If she shared Daniel Jefferson’s lack of faith in Charlotte’s professional competence she certainly wasn’t betraying it, and as she accompanied her up the stairs Charlotte felt herself begin to relax slightly, for the first time that morning.
‘We’re quite a small, close-knit unit here,’ Margaret told her as they went upstairs. ‘I like to think that it comes from the firm’s originally being started by a woman.’
‘A woman!’
Charlotte paused on the stairs to stare at her.
Margaret smiled.
‘Yes. Lydia Jefferson started up in practice here just after she had qualified, when she was unable to get work with any established practice. A very adventurous step for a woman in those days.’
‘Lydia Jefferson?’ Charlotte questioned. ‘Then she must have been…Was she related to Daniel Jefferson in some way?’
‘His great-aunt,’ Margaret confirmed. ‘She had been retired for several years when I first came to work as an office junior, but she still took a very strong interest in the practice. In fact it was she who first encouraged me to take my own articles and to qualify. She and Daniel were very close. When he was quite small, still at junior school, she used to bring him down here with her sometimes.
‘She had very strong views on women’s rights to control their own lives and she was vehement in her support of the underdog. Daniel is very like her in that. Much more so than his father, who, although kind, was much more the traditional stereotype of the country solicitor.
‘Daniel was a brilliant student and many people thought he should have opted to become a barrister, but he was always determined that he wanted to work here, continuing the tradition established by his aunt.’
‘But surely now with all the publicity surrounding the Vitalle case he must at least be tempted to take advantage of his success and perhaps move the practice to London?’
Margaret shook her head.
‘Oh, no, Daniel would never do that,’ she told Charlotte calmly. She said it so positively and with such faith and affection that Charlotte felt her resentment against Daniel Jefferson surge rebelliously inside her. It was all right for him. He had had everything handed to him on a plate. All he had had to do was to qualify and then to step into the comfortable world waiting for him. A world laboured for by a woman…

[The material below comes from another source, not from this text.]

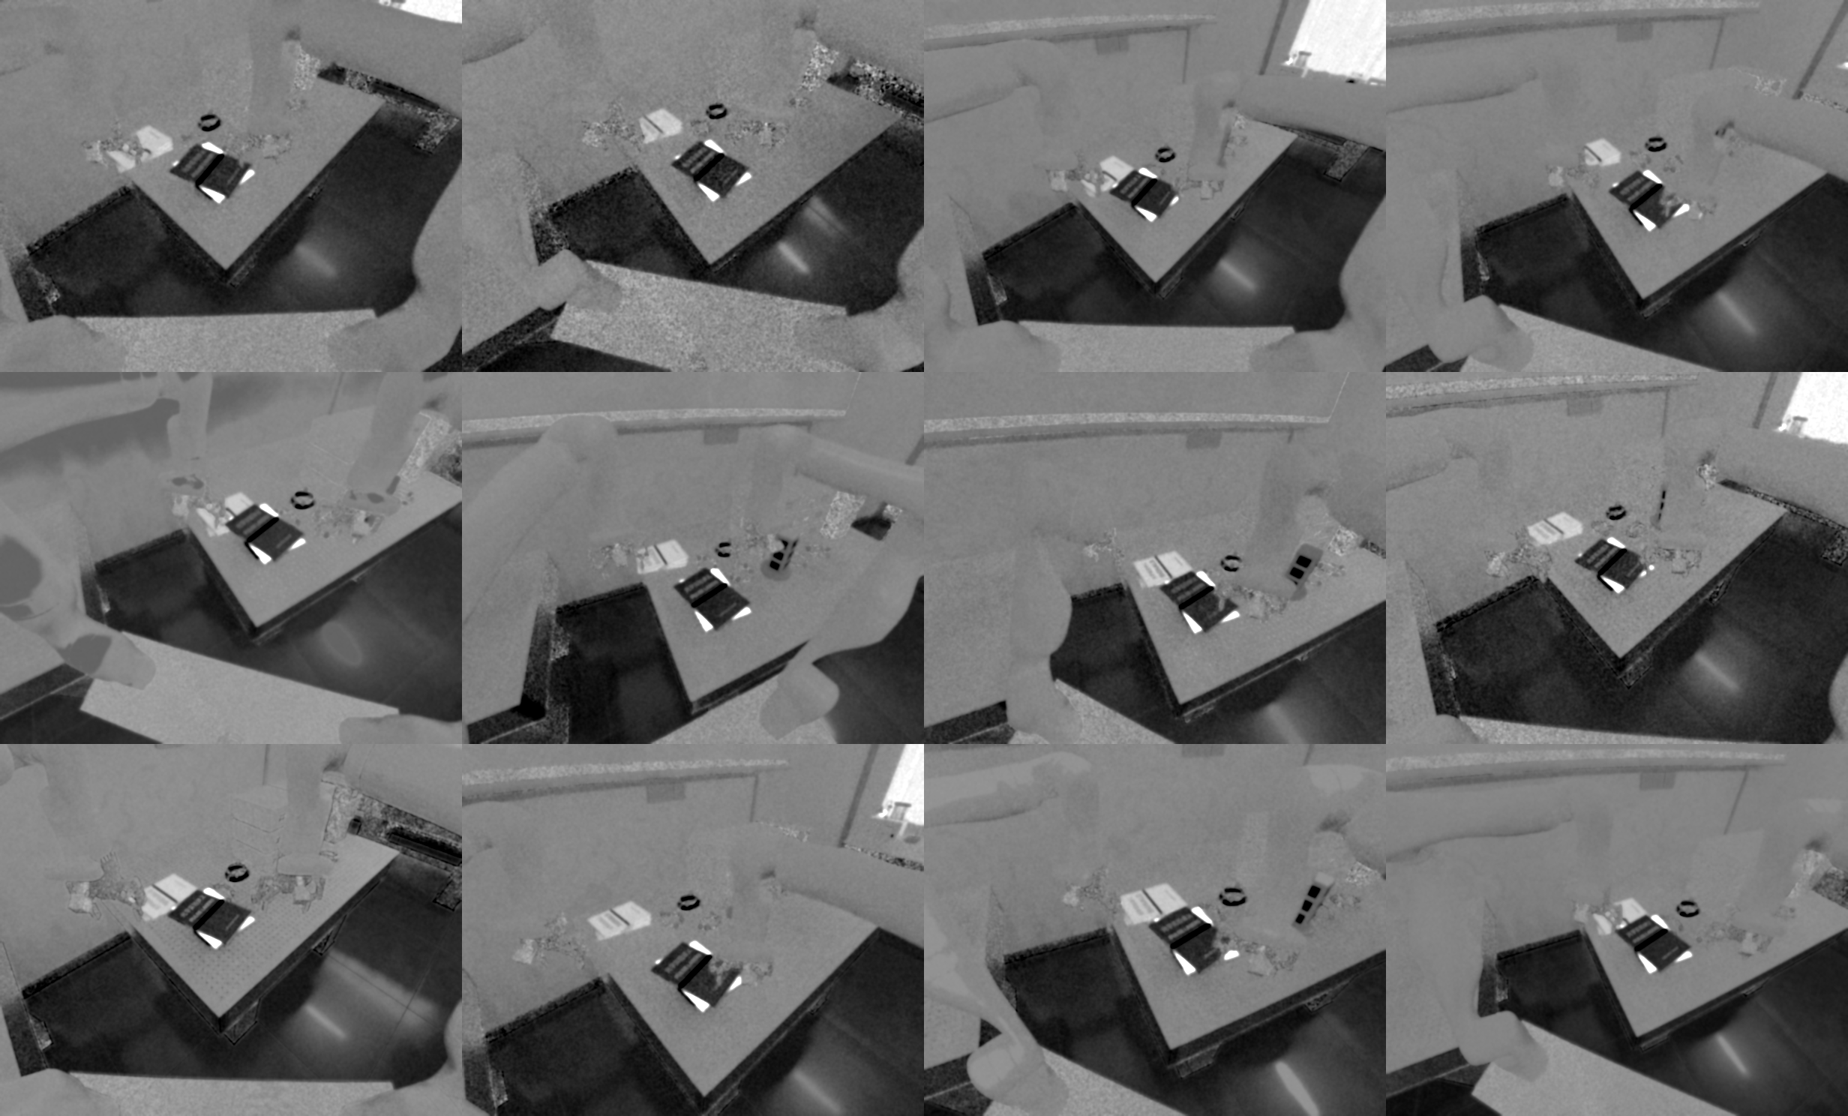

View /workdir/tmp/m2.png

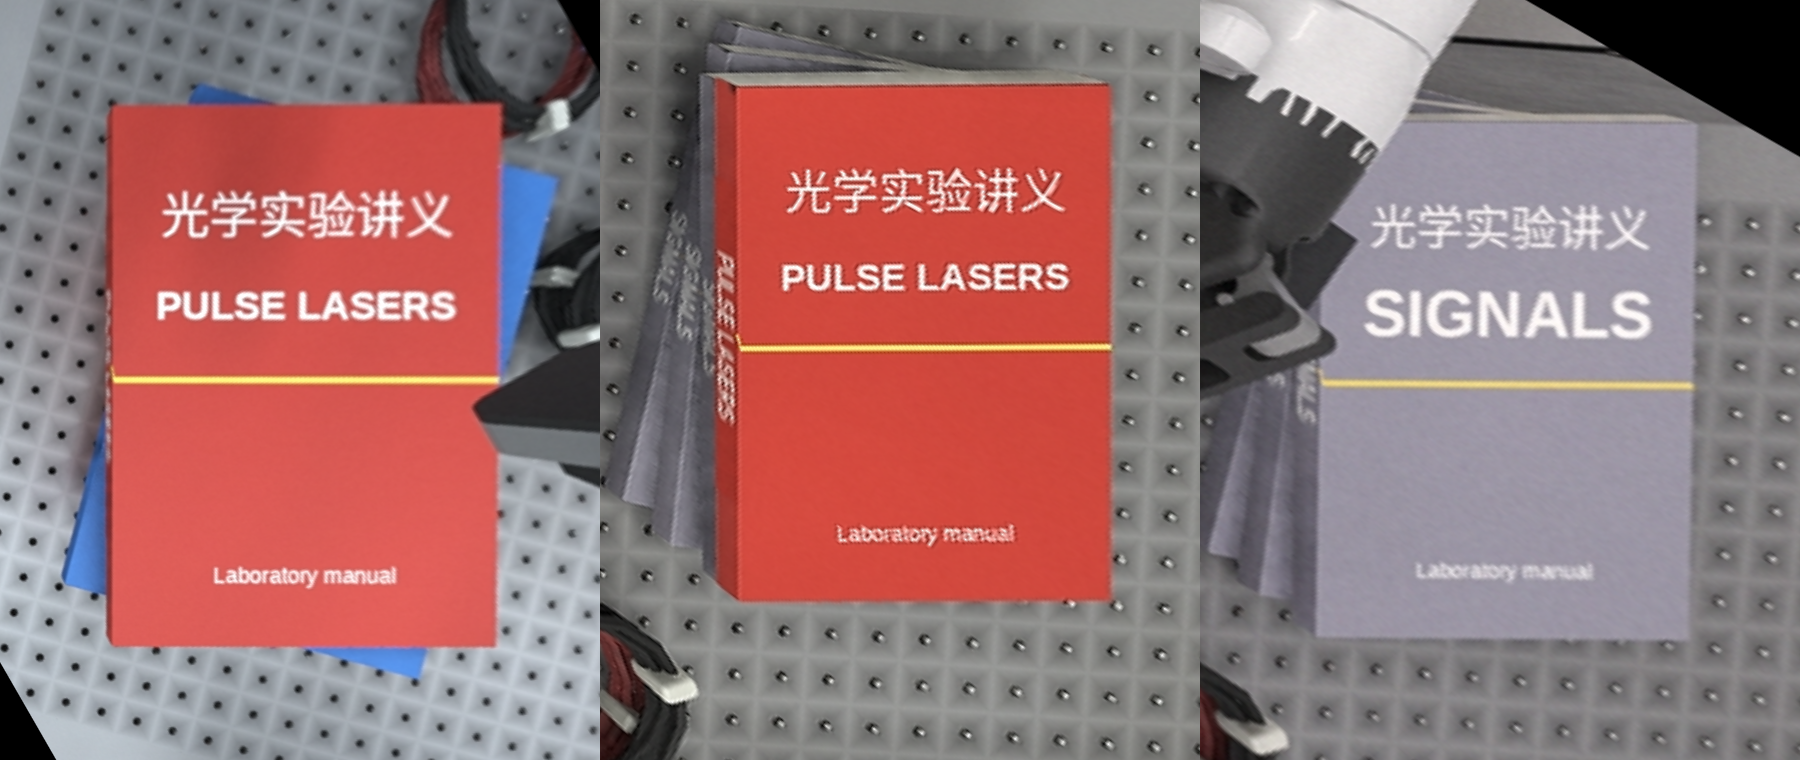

A woman who had succeeded as she had not, and against far greater odds, Charlotte reminded herself miserably as they reached the top of the stairs and Margaret Lewis opened a door on the landing.
Inside the large sunny room eight people sat at desks working. The room buzzed with the hum of computers and electronic equipment. All along one of the shorter walls were racks containing the familiar packages of papers and legal briefs tied with pink ribbon.
It was obvious immediately that the people in the room were extremely busy and yet the atmosphere was one of relaxed happiness, a young woman leaning over the shoulder of a male colleague, teasing him about something as she helped him with a query.
There was, Charlotte recognised, a bright-eyed quality and an enthusiasm about the occupants of this room that said how much they enjoyed their work, and there was also an alertness about them, an eagerness that she recognised as the kind of enthusiasm possessed by those who were the best of their peer group.
Without knowing any of them, she immediately knew that these trainees were all of them high achievers, quick, intelligent, hard-working, much as she had once been herself, but they had something she recognised that she had never really had: they were free of the anxiety that had plagued her almost from the moment she had set up her own practice.
If they knew about her professional history they were certainly not showing it, as Margaret introduced them to her and they reacted with what appeared to be genuine warmth.